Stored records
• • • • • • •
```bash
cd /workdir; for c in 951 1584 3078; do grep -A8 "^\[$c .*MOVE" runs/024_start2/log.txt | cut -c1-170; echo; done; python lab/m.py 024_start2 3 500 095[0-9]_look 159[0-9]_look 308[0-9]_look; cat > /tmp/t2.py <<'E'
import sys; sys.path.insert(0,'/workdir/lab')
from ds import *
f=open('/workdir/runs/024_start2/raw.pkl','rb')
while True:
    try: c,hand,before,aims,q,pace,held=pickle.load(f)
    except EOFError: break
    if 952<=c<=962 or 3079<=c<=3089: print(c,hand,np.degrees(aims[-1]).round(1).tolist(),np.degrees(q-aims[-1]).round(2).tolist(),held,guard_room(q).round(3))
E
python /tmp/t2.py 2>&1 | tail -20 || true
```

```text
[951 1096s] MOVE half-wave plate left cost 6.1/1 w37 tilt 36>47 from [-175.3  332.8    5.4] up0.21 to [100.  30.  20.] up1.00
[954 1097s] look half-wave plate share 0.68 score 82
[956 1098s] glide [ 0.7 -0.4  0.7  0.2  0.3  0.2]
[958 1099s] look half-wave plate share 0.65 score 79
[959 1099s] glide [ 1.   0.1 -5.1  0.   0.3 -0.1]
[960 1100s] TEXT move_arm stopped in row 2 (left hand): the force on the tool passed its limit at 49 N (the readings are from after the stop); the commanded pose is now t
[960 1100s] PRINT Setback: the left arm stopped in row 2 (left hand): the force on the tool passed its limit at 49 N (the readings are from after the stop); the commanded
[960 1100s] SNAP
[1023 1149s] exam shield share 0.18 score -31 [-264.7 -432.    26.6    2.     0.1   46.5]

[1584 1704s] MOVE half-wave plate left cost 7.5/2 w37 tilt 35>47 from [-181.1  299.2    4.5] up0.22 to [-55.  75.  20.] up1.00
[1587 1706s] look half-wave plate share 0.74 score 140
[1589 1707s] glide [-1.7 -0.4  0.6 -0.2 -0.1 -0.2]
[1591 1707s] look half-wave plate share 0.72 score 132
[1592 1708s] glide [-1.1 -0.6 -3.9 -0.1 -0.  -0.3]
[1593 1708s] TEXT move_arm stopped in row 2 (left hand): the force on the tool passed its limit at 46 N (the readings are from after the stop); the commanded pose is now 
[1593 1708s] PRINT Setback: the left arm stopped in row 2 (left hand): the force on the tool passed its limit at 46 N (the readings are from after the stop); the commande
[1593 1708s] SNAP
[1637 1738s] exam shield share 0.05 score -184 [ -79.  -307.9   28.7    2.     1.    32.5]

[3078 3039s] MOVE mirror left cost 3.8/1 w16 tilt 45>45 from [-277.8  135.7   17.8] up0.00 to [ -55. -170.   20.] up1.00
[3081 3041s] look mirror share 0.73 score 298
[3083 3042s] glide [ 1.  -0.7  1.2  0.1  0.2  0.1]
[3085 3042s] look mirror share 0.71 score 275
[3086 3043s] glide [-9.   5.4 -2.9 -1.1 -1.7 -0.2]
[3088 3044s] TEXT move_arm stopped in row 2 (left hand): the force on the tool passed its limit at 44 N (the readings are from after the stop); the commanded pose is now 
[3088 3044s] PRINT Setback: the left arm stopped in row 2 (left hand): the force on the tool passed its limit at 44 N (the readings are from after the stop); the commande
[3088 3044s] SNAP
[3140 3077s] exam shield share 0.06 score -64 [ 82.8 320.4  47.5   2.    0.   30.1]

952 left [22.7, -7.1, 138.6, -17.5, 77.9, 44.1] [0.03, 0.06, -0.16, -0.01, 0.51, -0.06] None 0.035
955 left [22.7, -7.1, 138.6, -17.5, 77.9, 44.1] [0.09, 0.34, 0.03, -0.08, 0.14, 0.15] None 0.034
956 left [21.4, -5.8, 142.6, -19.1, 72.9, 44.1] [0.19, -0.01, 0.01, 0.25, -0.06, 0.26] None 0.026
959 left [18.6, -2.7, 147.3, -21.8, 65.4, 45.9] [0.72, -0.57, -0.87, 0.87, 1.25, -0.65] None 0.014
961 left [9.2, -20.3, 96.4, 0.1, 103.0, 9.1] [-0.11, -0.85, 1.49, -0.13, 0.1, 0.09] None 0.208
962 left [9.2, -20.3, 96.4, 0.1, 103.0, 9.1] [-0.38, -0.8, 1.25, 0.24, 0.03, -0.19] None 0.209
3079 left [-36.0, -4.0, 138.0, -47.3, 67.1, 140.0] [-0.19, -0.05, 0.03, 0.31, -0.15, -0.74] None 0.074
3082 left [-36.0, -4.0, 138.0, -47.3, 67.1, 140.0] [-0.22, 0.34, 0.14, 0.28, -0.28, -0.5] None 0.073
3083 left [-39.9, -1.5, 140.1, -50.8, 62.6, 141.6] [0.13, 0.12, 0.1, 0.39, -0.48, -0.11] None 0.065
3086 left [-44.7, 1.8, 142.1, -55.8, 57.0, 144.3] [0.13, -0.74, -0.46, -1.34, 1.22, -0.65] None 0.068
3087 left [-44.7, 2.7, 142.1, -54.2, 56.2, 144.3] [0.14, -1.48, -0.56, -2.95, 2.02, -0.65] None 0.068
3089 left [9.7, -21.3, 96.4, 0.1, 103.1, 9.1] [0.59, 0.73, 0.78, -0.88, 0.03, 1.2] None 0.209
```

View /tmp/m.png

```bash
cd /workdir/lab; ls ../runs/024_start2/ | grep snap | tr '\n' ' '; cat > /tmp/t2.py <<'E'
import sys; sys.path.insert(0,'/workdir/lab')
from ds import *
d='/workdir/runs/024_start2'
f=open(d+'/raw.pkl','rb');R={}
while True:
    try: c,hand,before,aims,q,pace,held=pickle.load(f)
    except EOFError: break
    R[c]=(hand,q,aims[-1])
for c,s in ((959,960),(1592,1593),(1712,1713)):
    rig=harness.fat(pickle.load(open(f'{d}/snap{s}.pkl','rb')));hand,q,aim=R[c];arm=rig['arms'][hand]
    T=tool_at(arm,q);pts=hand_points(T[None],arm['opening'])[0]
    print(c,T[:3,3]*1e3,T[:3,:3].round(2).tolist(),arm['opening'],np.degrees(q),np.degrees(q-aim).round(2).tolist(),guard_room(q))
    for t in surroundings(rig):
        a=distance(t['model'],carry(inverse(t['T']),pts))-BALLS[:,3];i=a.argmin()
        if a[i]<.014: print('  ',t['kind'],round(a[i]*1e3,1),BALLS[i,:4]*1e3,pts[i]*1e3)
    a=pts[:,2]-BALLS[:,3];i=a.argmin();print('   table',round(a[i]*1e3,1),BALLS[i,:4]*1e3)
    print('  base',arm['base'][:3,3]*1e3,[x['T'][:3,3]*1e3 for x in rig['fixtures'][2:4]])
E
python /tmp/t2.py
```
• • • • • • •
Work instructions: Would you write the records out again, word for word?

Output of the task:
```bash
cd /workdir; for c in 951 1584 3078; do grep -A8 "^\[$c .*MOVE" runs/024_start2/log.txt | cut -c1-170; echo; done; python lab/m.py 024_start2 3 500 095[0-9]_look 159[0-9]_look 308[0-9]_look; cat > /tmp/t2.py <<'E'
import sys; sys.path.insert(0,'/workdir/lab')
from ds import *
f=open('/workdir/runs/024_start2/raw.pkl','rb')
while True:
    try: c,hand,before,aims,q,pace,held=pickle.load(f)
    except EOFError: break
    if 952<=c<=962 or 3079<=c<=3089: print(c,hand,np.degrees(aims[-1]).round(1).tolist(),np.degrees(q-aims[-1]).round(2).tolist(),held,guard_room(q).round(3))
E
python /tmp/t2.py 2>&1 | tail -20 || true
```

```text
[951 1096s] MOVE half-wave plate left cost 6.1/1 w37 tilt 36>47 from [-175.3  332.8    5.4] up0.21 to [100.  30.  20.] up1.00
[954 1097s] look half-wave plate share 0.68 score 82
[956 1098s] glide [ 0.7 -0.4  0.7  0.2  0.3  0.2]
[958 1099s] look half-wave plate share 0.65 score 79
[959 1099s] glide [ 1.   0.1 -5.1  0.   0.3 -0.1]
[960 1100s] TEXT move_arm stopped in row 2 (left hand): the force on the tool passed its limit at 49 N (the readings are from after the stop); the commanded pose is now t
[960 1100s] PRINT Setback: the left arm stopped in row 2 (left hand): the force on the tool passed its limit at 49 N (the readings are from after the stop); the commanded
[960 1100s] SNAP
[1023 1149s] exam shield share 0.18 score -31 [-264.7 -432.    26.6    2.     0.1   46.5]

[1584 1704s] MOVE half-wave plate left cost 7.5/2 w37 tilt 35>47 from [-181.1  299.2    4.5] up0.22 to [-55.  75.  20.] up1.00
[1587 1706s] look half-wave plate share 0.74 score 140
[1589 1707s] glide [-1.7 -0.4  0.6 -0.2 -0.1 -0.2]
[1591 1707s] look half-wave plate share 0.72 score 132
[1592 1708s] glide [-1.1 -0.6 -3.9 -0.1 -0.  -0.3]
[1593 1708s] TEXT move_arm stopped in row 2 (left hand): the force on the tool passed its limit at 46 N (the readings are from after the stop); the commanded pose is now 
[1593 1708s] PRINT Setback: the left arm stopped in row 2 (left hand): the force on the tool passed its limit at 46 N (the readings are from after the stop); the commande
[1593 1708s] SNAP
[1637 1738s] exam shield share 0.05 score -184 [ -79.  -307.9   28.7    2.     1.    32.5]

[3078 3039s] MOVE mirror left cost 3.8/1 w16 tilt 45>45 from [-277.8  135.7   17.8] up0.00 to [ -55. -170.   20.] up1.00
[3081 3041s] look mirror share 0.73 score 298
[3083 3042s] glide [ 1.  -0.7  1.2  0.1  0.2  0.1]
[3085 3042s] look mirror share 0.71 score 275
[3086 3043s] glide [-9.   5.4 -2.9 -1.1 -1.7 -0.2]
[3088 3044s] TEXT move_arm stopped in row 2 (left hand): the force on the tool passed its limit at 44 N (the readings are from after the stop); the commanded pose is now 
[3088 3044s] PRINT Setback: the left arm stopped in row 2 (left hand): the force on the tool passed its limit at 44 N (the readings are from after the stop); the commande
[3088 3044s] SNAP
[3140 3077s] exam shield share 0.06 score -64 [ 82.8 320.4  47.5   2.    0.   30.1]

952 left [22.7, -7.1, 138.6, -17.5, 77.9, 44.1] [0.03, 0.06, -0.16, -0.01, 0.51, -0.06] None 0.035
955 left [22.7, -7.1, 138.6, -17.5, 77.9, 44.1] [0.09, 0.34, 0.03, -0.08, 0.14, 0.15] None 0.034
956 left [21.4, -5.8, 142.6, -19.1, 72.9, 44.1] [0.19, -0.01, 0.01, 0.25, -0.06, 0.26] None 0.026
959 left [18.6, -2.7, 147.3, -21.8, 65.4, 45.9] [0.72, -0.57, -0.87, 0.87, 1.25, -0.65] None 0.014
961 left [9.2, -20.3, 96.4, 0.1, 103.0, 9.1] [-0.11, -0.85, 1.49, -0.13, 0.1, 0.09] None 0.208
962 left [9.2, -20.3, 96.4, 0.1, 103.0, 9.1] [-0.38, -0.8, 1.25, 0.24, 0.03, -0.19] None 0.209
3079 left [-36.0, -4.0, 138.0, -47.3, 67.1, 140.0] [-0.19, -0.05, 0.03, 0.31, -0.15, -0.74] None 0.074
3082 left [-36.0, -4.0, 138.0, -47.3, 67.1, 140.0] [-0.22, 0.34, 0.14, 0.28, -0.28, -0.5] None 0.073
3083 left [-39.9, -1.5, 140.1, -50.8, 62.6, 141.6] [0.13, 0.12, 0.1, 0.39, -0.48, -0.11] None 0.065
3086 left [-44.7, 1.8, 142.1, -55.8, 57.0, 144.3] [0.13, -0.74, -0.46, -1.34, 1.22, -0.65] None 0.068
3087 left [-44.7, 2.7, 142.1, -54.2, 56.2, 144.3] [0.14, -1.48, -0.56, -2.95, 2.02, -0.65] None 0.068
3089 left [9.7, -21.3, 96.4, 0.1, 103.1, 9.1] [0.59, 0.73, 0.78, -0.88, 0.03, 1.2] None 0.209
```

View /tmp/m.png

```bash
cd /workdir/lab; ls ../runs/024_start2/ | grep snap | tr '\n' ' '; cat > /tmp/t2.py <<'E'
import sys; sys.path.insert(0,'/workdir/lab')
from ds import *
d='/workdir/runs/024_start2'
f=open(d+'/raw.pkl','rb');R={}
while True:
    try: c,hand,before,aims,q,pace,held=pickle.load(f)
    except EOFError: break
    R[c]=(hand,q,aims[-1])
for c,s in ((959,960),(1592,1593),(1712,1713)):
    rig=harness.fat(pickle.load(open(f'{d}/snap{s}.pkl','rb')));hand,q,aim=R[c];arm=rig['arms'][hand]
    T=tool_at(arm,q);pts=hand_points(T[None],arm['opening'])[0]
    print(c,T[:3,3]*1e3,T[:3,:3].round(2).tolist(),arm['opening'],np.degrees(q),np.degrees(q-aim).round(2).tolist(),guard_room(q))
    for t in surroundings(rig):
        a=distance(t['model'],carry(inverse(t['T']),pts))-BALLS[:,3];i=a.argmin()
        if a[i]<.014: print('  ',t['kind'],round(a[i]*1e3,1),BALLS[i,:4]*1e3,pts[i]*1e3)
    a=pts[:,2]-BALLS[:,3];i=a.argmin();print('   table',round(a[i]*1e3,1),BALLS[i,:4]*1e3)
    print('  base',arm['base'][:3,3]*1e3,[x['T'][:3,3]*1e3 for x in rig['fixtures'][2:4]])
E
python /tmp/t2.py
```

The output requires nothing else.